Let’s approach trading profitability from first principles.

After 10 years of live trading, I’ve been thinking deeply about how to build a logic-based, probabilistic trading model — and finally have a clear problem statement.

📌 But before jumping into solutions, I want to ask:
Does this problem statement make sense?
If we solve it, does it logically lead to a profitable edge?

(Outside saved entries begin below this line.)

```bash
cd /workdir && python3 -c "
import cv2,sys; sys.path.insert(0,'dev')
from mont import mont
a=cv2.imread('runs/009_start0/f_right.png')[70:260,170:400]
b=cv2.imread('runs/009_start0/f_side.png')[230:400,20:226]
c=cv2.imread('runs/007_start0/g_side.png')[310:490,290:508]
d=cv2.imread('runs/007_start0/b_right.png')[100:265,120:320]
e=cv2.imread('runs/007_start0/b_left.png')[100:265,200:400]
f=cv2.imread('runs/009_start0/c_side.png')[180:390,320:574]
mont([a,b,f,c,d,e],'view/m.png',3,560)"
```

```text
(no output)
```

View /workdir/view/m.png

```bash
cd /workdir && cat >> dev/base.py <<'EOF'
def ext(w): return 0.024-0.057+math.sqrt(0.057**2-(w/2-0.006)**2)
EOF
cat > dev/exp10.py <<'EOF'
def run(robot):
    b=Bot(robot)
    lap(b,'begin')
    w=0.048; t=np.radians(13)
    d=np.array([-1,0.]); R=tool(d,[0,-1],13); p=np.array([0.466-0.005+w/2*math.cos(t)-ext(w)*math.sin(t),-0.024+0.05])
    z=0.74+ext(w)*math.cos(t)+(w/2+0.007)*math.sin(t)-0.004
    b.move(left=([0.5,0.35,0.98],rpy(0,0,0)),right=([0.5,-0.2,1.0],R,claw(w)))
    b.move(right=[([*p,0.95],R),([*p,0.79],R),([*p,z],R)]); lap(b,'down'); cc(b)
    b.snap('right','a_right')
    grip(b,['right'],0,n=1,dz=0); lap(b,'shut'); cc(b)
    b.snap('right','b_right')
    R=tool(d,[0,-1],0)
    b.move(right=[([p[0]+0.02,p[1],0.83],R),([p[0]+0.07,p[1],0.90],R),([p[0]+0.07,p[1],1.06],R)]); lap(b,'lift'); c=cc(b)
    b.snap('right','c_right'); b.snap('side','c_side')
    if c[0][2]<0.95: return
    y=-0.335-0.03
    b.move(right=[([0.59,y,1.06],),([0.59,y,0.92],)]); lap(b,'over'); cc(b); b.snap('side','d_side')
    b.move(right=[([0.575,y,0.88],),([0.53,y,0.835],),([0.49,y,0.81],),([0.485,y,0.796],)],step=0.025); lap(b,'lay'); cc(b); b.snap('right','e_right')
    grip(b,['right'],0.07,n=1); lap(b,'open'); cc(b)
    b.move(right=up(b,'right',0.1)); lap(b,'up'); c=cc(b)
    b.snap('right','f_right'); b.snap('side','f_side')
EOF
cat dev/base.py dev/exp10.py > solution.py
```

🧩 The Setup: 5 Variables and 2 Rules

We are trading in any liquid market: CFDs, stocks, crypto, etc.

🎯 The 5 Variables:
• X = Entry level
• Y = Take profit level
• Z = Stop loss level
• P = Probability that price hits Y after X → P(Y | X)
• L = Probability that price hits Z after X → P(Z | X)

✅ Rule 1:

|X – Y| > |X – Z|
→ Ensures a Reward > Risk (R:R > 1)

✅ Rule 2:

P(Y | X) > P(Z | X)
→ Ensures Target is statistically more likely than Stop

🧠 The Problem Statement:

Find combinations of (X, Y, Z, P, L) that satisfy Rule 1 and Rule 2.

If both are true, the setup has positive expected value:

EV = P(Y | X) × |Y − X| − P(Z | X) × |X − Z| > 0

That’s it — clean, testable, logic-based.

Would love your thoughts.
• Does this problem definition hold up mathematically?
• Would solving this system — even partially — lead to a trading edge?